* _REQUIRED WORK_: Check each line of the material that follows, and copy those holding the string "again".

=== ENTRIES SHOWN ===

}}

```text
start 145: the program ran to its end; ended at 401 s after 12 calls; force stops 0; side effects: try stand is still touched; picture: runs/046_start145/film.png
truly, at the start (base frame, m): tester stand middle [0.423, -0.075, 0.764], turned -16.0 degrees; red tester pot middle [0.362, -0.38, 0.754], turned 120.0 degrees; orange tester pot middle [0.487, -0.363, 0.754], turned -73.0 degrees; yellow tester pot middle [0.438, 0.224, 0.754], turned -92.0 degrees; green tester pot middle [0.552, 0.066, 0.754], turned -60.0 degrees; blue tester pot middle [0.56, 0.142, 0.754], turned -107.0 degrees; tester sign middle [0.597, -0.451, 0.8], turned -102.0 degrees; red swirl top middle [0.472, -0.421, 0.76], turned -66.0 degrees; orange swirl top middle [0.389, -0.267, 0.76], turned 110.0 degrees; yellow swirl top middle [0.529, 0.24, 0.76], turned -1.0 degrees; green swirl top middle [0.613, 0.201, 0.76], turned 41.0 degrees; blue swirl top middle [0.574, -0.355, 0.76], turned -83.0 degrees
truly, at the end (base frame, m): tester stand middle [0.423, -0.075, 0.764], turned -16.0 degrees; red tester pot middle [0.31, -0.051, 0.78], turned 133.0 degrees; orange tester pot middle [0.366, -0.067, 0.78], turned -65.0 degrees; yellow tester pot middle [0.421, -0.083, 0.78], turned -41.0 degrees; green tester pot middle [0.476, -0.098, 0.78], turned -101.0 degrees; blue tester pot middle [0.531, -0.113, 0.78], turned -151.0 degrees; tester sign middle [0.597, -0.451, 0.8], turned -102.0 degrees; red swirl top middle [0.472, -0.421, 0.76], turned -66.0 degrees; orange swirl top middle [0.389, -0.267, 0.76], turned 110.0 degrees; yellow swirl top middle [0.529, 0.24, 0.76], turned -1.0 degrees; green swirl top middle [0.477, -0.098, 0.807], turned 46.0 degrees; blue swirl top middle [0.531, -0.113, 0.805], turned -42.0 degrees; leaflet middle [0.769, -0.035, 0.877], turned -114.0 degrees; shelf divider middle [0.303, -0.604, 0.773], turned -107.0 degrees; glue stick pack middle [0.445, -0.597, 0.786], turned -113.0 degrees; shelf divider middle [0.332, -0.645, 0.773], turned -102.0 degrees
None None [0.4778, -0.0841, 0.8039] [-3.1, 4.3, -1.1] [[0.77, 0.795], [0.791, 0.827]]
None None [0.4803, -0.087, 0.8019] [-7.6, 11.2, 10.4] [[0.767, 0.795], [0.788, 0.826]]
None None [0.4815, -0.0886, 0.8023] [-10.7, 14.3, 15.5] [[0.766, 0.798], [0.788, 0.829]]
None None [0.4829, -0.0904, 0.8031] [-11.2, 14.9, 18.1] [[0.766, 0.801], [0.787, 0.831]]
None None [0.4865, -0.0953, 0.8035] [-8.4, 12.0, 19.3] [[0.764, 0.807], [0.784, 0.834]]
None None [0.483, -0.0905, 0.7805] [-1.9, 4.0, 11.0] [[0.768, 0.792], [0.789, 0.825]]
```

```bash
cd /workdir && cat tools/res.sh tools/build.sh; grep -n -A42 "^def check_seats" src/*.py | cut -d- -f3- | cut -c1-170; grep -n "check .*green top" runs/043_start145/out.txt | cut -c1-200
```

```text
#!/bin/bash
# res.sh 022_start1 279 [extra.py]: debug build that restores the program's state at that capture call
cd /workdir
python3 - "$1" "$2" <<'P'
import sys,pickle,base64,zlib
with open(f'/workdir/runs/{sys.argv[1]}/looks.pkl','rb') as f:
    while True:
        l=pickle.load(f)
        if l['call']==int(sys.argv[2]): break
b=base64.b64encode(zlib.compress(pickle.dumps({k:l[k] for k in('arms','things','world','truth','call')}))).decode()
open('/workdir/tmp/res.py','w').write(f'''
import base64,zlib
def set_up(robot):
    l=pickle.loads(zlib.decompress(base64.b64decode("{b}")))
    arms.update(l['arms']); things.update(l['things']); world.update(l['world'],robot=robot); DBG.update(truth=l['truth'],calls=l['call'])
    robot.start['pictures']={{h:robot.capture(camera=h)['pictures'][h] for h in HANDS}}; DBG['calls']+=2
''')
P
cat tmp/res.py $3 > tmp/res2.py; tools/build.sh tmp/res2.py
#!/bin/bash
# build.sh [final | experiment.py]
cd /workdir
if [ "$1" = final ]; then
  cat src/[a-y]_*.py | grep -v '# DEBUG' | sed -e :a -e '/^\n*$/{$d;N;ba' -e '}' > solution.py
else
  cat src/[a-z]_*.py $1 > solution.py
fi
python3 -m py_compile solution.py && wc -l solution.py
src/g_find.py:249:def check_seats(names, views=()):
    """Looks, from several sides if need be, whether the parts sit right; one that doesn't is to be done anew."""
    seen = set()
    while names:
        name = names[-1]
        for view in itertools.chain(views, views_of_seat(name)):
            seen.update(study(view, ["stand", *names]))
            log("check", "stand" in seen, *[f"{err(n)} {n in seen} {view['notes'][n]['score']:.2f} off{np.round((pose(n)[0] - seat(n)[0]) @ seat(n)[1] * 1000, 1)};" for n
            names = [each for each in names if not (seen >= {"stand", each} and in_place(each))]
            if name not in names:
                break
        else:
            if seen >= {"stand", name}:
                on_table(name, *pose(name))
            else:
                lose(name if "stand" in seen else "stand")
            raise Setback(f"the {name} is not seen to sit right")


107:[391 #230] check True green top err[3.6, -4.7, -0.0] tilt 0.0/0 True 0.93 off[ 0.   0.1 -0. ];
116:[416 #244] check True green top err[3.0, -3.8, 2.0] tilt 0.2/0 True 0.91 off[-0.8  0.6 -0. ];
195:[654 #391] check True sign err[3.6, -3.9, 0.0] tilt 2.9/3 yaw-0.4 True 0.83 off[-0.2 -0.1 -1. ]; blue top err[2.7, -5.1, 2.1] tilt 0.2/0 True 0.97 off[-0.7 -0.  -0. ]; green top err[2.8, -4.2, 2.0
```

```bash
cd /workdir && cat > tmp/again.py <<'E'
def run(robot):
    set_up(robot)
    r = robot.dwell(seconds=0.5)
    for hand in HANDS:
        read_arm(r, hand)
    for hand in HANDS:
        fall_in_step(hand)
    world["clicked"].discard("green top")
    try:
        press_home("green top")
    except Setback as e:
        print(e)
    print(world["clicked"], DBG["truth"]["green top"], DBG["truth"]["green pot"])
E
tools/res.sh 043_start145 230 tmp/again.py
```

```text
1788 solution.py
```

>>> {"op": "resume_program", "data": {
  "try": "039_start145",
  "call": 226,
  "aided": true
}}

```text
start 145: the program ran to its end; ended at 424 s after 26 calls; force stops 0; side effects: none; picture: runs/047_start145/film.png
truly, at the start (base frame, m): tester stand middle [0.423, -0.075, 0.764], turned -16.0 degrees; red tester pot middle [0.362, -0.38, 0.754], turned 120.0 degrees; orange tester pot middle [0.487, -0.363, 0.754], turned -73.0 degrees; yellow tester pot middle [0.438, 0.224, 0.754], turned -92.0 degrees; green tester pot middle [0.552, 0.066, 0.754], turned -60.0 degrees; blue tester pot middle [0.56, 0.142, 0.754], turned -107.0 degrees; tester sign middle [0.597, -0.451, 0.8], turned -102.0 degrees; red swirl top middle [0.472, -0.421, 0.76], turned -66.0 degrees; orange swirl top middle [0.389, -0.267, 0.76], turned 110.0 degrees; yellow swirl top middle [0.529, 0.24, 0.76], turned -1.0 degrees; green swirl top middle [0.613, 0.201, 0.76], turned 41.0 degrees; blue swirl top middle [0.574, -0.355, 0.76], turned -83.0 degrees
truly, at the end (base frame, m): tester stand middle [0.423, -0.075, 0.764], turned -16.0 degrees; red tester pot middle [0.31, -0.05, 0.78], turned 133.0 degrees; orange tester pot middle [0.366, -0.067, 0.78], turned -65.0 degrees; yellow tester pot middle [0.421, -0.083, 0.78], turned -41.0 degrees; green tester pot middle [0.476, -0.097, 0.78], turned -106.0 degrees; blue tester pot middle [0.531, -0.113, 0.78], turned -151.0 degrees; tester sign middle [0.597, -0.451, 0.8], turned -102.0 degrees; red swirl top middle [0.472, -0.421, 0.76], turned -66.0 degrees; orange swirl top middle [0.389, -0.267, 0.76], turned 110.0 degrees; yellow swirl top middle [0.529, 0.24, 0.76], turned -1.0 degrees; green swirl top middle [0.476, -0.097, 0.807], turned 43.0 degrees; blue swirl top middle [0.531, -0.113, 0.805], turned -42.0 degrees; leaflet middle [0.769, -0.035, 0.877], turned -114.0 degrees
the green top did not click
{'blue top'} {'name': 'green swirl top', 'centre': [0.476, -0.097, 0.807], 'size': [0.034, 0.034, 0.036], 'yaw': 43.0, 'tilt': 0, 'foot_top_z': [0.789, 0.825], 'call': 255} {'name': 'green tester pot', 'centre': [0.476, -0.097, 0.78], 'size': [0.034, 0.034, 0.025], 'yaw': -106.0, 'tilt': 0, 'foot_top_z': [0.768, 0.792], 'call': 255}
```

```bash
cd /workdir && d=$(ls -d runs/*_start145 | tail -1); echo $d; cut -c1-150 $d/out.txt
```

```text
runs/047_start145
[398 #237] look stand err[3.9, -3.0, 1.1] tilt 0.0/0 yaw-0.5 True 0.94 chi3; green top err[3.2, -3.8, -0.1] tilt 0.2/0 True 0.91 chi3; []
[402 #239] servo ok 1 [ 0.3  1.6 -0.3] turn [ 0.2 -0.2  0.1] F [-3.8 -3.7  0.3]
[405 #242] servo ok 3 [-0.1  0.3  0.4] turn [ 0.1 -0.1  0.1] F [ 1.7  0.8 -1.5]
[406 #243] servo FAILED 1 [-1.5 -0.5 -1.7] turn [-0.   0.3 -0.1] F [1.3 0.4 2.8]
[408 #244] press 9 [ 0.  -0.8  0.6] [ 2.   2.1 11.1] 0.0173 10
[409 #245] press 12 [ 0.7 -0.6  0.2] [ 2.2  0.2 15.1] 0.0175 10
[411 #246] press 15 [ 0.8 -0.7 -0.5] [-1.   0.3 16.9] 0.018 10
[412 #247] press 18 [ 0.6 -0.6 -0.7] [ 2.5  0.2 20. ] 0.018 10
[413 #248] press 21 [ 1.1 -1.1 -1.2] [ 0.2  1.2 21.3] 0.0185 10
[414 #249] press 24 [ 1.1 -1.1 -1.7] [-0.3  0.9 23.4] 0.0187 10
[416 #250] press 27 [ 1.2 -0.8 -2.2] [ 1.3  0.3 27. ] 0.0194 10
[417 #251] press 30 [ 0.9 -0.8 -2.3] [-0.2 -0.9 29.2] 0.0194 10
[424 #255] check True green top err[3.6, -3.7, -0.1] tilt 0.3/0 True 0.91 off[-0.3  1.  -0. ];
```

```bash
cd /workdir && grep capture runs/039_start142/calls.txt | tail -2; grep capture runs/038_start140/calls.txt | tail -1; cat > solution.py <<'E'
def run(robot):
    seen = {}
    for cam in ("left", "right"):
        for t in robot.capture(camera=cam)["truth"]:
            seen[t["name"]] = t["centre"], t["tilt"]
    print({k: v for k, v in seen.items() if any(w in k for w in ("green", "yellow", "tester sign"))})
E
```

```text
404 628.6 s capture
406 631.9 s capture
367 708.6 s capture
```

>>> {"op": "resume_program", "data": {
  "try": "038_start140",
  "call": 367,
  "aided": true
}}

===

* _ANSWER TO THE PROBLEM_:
cd /workdir && cat > tmp/again.py <<'E'
tools/res.sh 043_start145 230 tmp/again.py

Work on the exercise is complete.